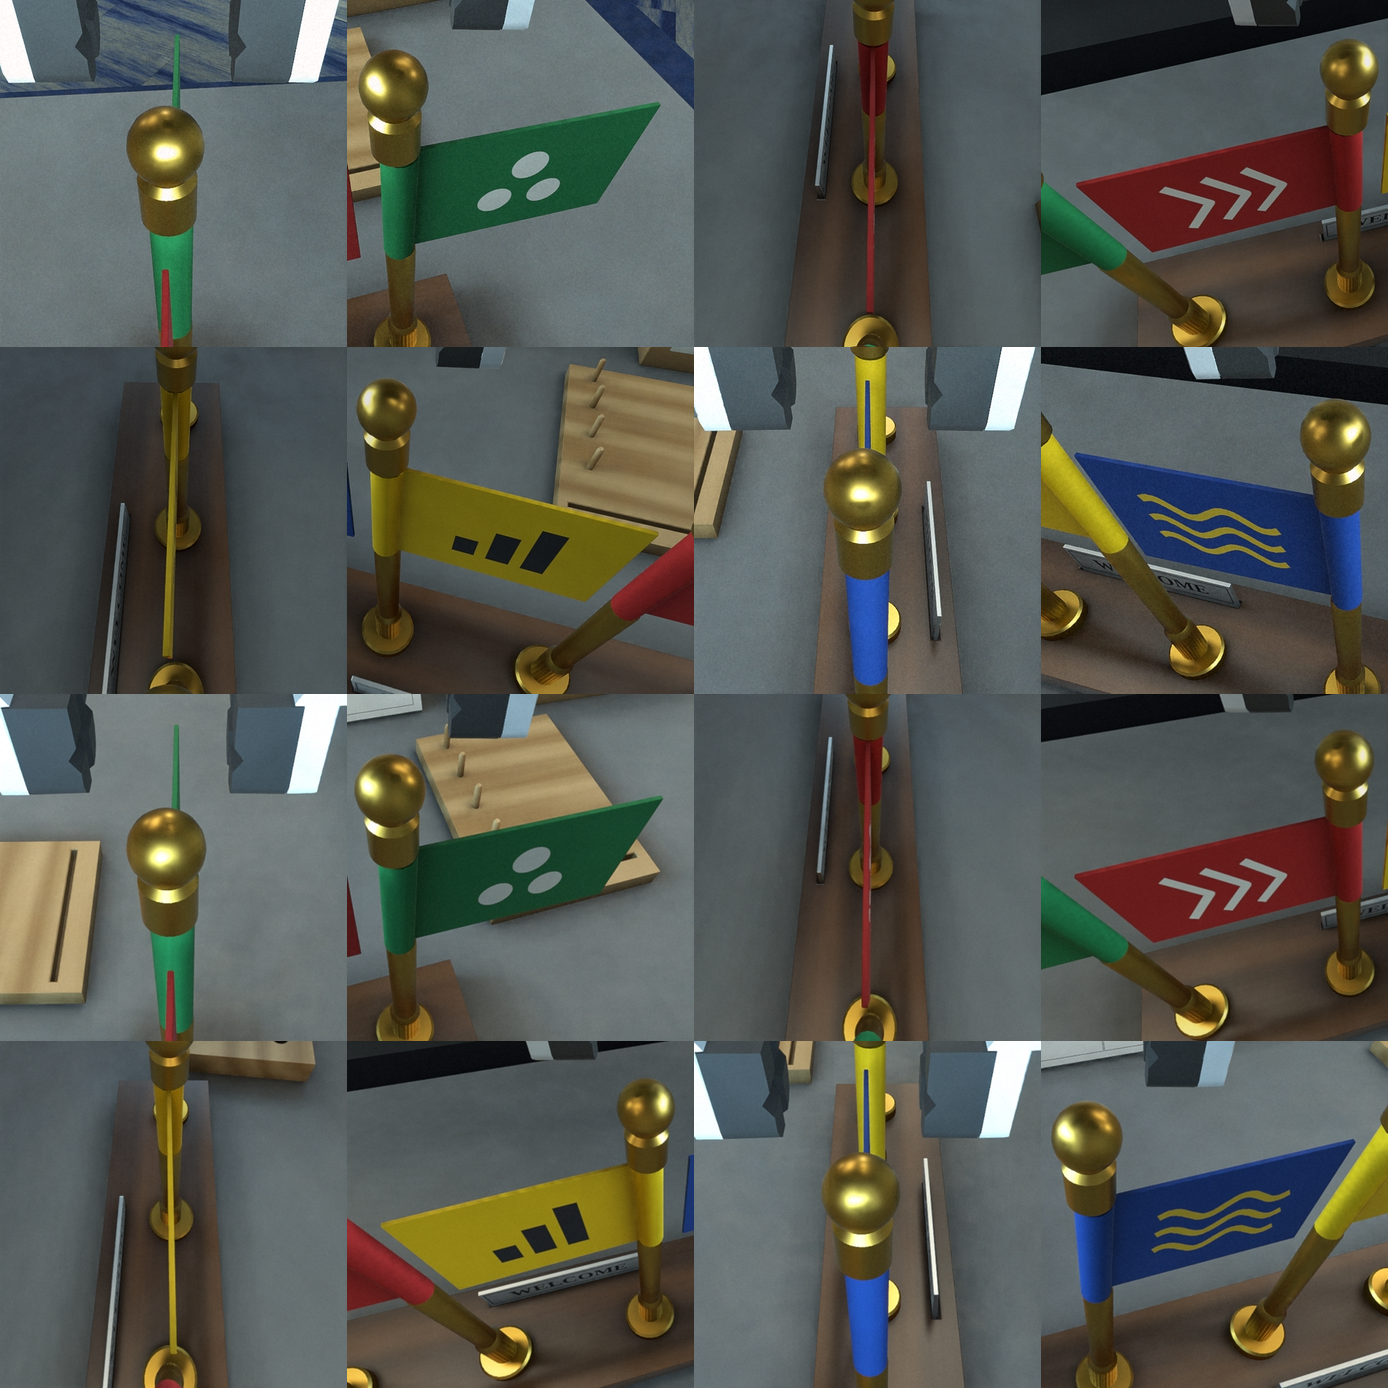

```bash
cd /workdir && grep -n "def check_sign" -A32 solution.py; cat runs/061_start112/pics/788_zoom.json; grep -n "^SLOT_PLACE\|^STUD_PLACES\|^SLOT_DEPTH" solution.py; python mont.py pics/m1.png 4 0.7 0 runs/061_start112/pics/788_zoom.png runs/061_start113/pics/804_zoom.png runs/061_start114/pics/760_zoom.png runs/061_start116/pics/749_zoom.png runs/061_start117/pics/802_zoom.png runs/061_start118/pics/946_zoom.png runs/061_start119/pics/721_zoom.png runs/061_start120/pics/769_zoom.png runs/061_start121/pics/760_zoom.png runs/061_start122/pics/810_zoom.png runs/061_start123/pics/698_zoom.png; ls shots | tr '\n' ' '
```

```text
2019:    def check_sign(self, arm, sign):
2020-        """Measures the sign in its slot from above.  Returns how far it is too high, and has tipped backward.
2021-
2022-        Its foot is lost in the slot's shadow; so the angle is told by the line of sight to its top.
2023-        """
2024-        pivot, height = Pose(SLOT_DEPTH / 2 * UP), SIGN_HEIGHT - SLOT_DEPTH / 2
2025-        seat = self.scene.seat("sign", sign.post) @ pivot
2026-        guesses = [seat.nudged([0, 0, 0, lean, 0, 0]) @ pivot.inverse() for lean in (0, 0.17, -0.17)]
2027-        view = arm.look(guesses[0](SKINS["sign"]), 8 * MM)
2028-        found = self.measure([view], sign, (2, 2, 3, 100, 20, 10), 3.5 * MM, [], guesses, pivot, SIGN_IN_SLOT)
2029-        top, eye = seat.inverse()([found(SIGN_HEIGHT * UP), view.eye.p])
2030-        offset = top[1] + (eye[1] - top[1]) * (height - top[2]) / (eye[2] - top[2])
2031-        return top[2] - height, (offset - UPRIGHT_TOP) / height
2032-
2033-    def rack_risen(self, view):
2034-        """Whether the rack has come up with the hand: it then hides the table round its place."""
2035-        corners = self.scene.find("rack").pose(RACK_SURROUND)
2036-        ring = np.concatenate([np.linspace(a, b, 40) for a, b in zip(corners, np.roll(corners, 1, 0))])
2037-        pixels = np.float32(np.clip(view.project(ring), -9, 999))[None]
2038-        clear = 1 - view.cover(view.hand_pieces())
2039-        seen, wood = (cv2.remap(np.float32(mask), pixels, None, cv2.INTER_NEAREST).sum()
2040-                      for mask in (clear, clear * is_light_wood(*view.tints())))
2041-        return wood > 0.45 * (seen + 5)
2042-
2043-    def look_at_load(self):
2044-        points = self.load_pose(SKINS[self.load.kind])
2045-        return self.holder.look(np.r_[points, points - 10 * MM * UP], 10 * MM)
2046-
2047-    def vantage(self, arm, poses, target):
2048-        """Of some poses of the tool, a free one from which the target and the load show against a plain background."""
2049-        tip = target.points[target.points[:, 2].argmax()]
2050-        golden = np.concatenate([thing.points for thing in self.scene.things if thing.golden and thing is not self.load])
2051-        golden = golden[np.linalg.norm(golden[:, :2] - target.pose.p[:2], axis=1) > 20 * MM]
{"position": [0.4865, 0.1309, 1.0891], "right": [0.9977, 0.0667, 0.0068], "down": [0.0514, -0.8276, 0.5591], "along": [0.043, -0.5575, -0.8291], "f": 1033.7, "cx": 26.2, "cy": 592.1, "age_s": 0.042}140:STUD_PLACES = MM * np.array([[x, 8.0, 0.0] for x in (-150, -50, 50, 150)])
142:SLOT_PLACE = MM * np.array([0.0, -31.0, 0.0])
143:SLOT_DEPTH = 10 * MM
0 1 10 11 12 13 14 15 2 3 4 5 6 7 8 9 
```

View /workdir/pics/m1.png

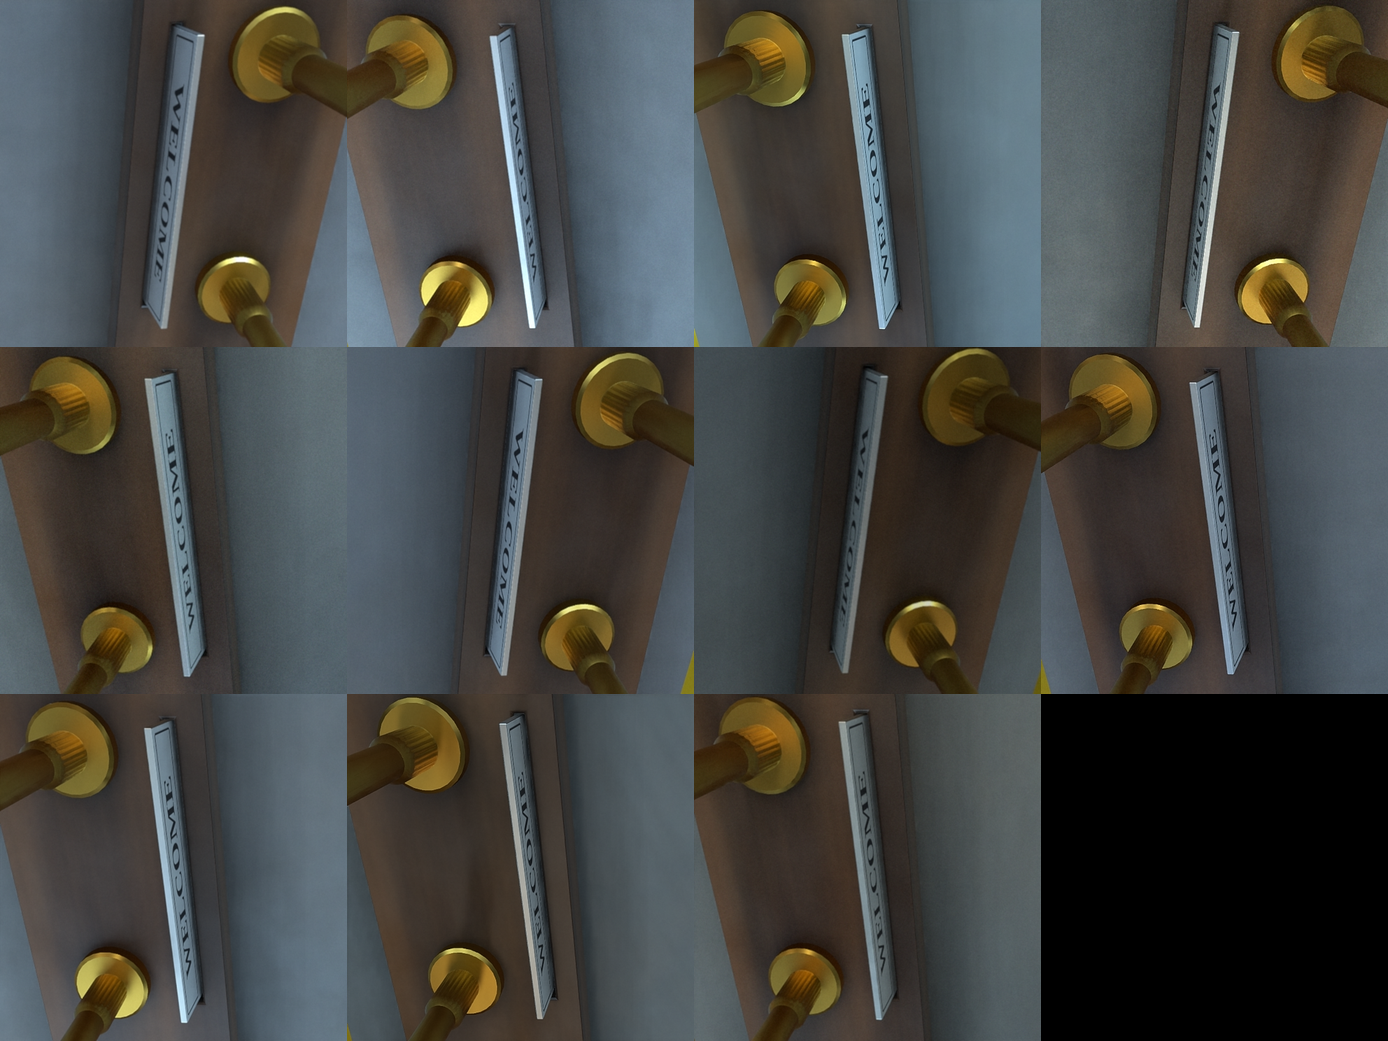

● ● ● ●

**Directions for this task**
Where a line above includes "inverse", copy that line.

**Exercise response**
2026-        guesses = [seat.nudged([0, 0, 0, lean, 0, 0]) @ pivot.inverse() for lean in (0, 0.17, -0.17)]
2029-        top, eye = seat.inverse()([found(SIGN_HEIGHT * UP), view.eye.p])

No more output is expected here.